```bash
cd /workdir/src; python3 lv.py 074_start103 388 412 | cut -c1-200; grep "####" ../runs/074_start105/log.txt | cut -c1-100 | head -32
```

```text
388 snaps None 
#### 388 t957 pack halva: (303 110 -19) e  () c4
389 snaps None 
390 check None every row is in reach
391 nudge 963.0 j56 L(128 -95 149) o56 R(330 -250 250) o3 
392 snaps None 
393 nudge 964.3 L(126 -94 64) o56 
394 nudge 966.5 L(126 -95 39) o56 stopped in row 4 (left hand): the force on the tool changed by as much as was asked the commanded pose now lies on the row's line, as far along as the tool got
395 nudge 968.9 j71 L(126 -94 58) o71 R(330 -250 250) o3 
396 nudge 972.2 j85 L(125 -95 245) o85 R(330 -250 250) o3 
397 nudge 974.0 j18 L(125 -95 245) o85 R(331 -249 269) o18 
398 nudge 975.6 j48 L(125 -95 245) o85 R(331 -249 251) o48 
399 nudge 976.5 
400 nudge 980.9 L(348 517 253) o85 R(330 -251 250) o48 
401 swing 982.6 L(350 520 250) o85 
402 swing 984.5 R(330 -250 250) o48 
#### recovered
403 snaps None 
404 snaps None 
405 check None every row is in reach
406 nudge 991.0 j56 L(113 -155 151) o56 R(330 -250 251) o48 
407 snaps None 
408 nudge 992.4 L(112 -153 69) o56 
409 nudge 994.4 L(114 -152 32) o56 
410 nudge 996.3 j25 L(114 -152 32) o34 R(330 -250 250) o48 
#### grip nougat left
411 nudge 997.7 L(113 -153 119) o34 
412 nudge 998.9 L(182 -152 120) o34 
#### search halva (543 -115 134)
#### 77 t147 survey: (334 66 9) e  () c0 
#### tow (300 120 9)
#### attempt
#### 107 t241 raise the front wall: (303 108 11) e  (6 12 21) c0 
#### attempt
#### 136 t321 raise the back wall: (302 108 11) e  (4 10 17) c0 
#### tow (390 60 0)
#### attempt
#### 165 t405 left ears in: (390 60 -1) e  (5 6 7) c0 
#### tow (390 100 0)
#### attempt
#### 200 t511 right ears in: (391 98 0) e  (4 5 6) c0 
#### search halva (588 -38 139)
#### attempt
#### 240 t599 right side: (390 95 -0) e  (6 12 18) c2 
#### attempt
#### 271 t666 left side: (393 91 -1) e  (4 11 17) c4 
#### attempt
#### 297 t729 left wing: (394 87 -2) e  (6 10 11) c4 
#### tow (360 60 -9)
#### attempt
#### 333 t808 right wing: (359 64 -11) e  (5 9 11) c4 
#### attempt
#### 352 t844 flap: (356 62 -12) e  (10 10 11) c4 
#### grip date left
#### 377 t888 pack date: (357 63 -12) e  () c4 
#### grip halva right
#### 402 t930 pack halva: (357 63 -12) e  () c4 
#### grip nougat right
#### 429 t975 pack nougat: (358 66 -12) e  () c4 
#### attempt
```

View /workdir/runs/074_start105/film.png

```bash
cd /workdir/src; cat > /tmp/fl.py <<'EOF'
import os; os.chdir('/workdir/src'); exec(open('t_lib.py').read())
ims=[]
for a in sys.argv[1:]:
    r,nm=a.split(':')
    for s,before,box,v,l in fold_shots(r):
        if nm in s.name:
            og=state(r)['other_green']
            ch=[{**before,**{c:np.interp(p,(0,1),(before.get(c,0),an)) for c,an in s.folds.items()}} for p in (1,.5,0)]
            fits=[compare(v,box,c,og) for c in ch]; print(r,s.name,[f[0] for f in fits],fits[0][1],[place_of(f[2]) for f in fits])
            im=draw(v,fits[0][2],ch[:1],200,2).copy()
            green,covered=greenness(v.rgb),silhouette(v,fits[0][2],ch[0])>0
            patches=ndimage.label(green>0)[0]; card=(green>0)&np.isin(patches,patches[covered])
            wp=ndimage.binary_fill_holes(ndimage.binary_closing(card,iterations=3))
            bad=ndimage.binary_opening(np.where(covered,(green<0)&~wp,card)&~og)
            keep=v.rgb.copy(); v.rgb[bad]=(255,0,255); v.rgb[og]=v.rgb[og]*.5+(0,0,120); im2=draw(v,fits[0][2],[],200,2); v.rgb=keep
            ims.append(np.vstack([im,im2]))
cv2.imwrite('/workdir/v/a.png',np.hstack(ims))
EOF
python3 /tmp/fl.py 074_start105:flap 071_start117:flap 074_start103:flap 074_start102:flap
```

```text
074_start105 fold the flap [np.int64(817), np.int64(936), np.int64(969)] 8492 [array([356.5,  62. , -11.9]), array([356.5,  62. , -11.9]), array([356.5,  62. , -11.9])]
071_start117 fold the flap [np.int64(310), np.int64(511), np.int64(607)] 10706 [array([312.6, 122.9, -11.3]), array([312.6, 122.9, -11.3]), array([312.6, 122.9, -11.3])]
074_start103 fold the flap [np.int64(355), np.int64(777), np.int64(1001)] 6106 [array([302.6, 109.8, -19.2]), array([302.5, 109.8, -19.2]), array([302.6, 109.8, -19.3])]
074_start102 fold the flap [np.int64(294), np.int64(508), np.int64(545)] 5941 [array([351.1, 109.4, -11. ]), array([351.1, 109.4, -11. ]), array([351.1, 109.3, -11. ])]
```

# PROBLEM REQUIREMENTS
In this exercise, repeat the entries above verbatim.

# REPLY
```bash
cd /workdir/src; python3 lv.py 074_start103 388 412 | cut -c1-200; grep "####" ../runs/074_start105/log.txt | cut -c1-100 | head -32
```

```text
388 snaps None 
#### 388 t957 pack halva: (303 110 -19) e  () c4
389 snaps None 
390 check None every row is in reach
391 nudge 963.0 j56 L(128 -95 149) o56 R(330 -250 250) o3 
392 snaps None 
393 nudge 964.3 L(126 -94 64) o56 
394 nudge 966.5 L(126 -95 39) o56 stopped in row 4 (left hand): the force on the tool changed by as much as was asked the commanded pose now lies on the row's line, as far along as the tool got
395 nudge 968.9 j71 L(126 -94 58) o71 R(330 -250 250) o3 
396 nudge 972.2 j85 L(125 -95 245) o85 R(330 -250 250) o3 
397 nudge 974.0 j18 L(125 -95 245) o85 R(331 -249 269) o18 
398 nudge 975.6 j48 L(125 -95 245) o85 R(331 -249 251) o48 
399 nudge 976.5 
400 nudge 980.9 L(348 517 253) o85 R(330 -251 250) o48 
401 swing 982.6 L(350 520 250) o85 
402 swing 984.5 R(330 -250 250) o48 
#### recovered
403 snaps None 
404 snaps None 
405 check None every row is in reach
406 nudge 991.0 j56 L(113 -155 151) o56 R(330 -250 251) o48 
407 snaps None 
408 nudge 992.4 L(112 -153 69) o56 
409 nudge 994.4 L(114 -152 32) o56 
410 nudge 996.3 j25 L(114 -152 32) o34 R(330 -250 250) o48 
#### grip nougat left
411 nudge 997.7 L(113 -153 119) o34 
412 nudge 998.9 L(182 -152 120) o34 
#### search halva (543 -115 134)
#### 77 t147 survey: (334 66 9) e  () c0 
#### tow (300 120 9)
#### attempt
#### 107 t241 raise the front wall: (303 108 11) e  (6 12 21) c0 
#### attempt
#### 136 t321 raise the back wall: (302 108 11) e  (4 10 17) c0 
#### tow (390 60 0)
#### attempt
#### 165 t405 left ears in: (390 60 -1) e  (5 6 7) c0 
#### tow (390 100 0)
#### attempt
#### 200 t511 right ears in: (391 98 0) e  (4 5 6) c0 
#### search halva (588 -38 139)
#### attempt
#### 240 t599 right side: (390 95 -0) e  (6 12 18) c2 
#### attempt
#### 271 t666 left side: (393 91 -1) e  (4 11 17) c4 
#### attempt
#### 297 t729 left wing: (394 87 -2) e  (6 10 11) c4 
#### tow (360 60 -9)
#### attempt
#### 333 t808 right wing: (359 64 -11) e  (5 9 11) c4 
#### attempt
#### 352 t844 flap: (356 62 -12) e  (10 10 11) c4 
#### grip date left
#### 377 t888 pack date: (357 63 -12) e  () c4 
#### grip halva right
#### 402 t930 pack halva: (357 63 -12) e  () c4 
#### grip nougat right
#### 429 t975 pack nougat: (358 66 -12) e  () c4 
#### attempt
```

View /workdir/runs/074_start105/film.png

```bash
cd /workdir/src; cat > /tmp/fl.py <<'EOF'
import os; os.chdir('/workdir/src'); exec(open('t_lib.py').read())
ims=[]
for a in sys.argv[1:]:
    r,nm=a.split(':')
    for s,before,box,v,l in fold_shots(r):
        if nm in s.name:
            og=state(r)['other_green']
            ch=[{**before,**{c:np.interp(p,(0,1),(before.get(c,0),an)) for c,an in s.folds.items()}} for p in (1,.5,0)]
            fits=[compare(v,box,c,og) for c in ch]; print(r,s.name,[f[0] for f in fits],fits[0][1],[place_of(f[2]) for f in fits])
            im=draw(v,fits[0][2],ch[:1],200,2).copy()
            green,covered=greenness(v.rgb),silhouette(v,fits[0][2],ch[0])>0
            patches=ndimage.label(green>0)[0]; card=(green>0)&np.isin(patches,patches[covered])
            wp=ndimage.binary_fill_holes(ndimage.binary_closing(card,iterations=3))
            bad=ndimage.binary_opening(np.where(covered,(green<0)&~wp,card)&~og)
            keep=v.rgb.copy(); v.rgb[bad]=(255,0,255); v.rgb[og]=v.rgb[og]*.5+(0,0,120); im2=draw(v,fits[0][2],[],200,2); v.rgb=keep
            ims.append(np.vstack([im,im2]))
cv2.imwrite('/workdir/v/a.png',np.hstack(ims))
EOF
python3 /tmp/fl.py 074_start105:flap 071_start117:flap 074_start103:flap 074_start102:flap
```

```text
074_start105 fold the flap [np.int64(817), np.int64(936), np.int64(969)] 8492 [array([356.5,  62. , -11.9]), array([356.5,  62. , -11.9]), array([356.5,  62. , -11.9])]
071_start117 fold the flap [np.int64(310), np.int64(511), np.int64(607)] 10706 [array([312.6, 122.9, -11.3]), array([312.6, 122.9, -11.3]), array([312.6, 122.9, -11.3])]
074_start103 fold the flap [np.int64(355), np.int64(777), np.int64(1001)] 6106 [array([302.6, 109.8, -19.2]), array([302.5, 109.8, -19.2]), array([302.6, 109.8, -19.3])]
074_start102 fold the flap [np.int64(294), np.int64(508), np.int64(545)] 5941 [array([351.1, 109.4, -11. ]), array([351.1, 109.4, -11. ]), array([351.1, 109.3, -11. ])]
```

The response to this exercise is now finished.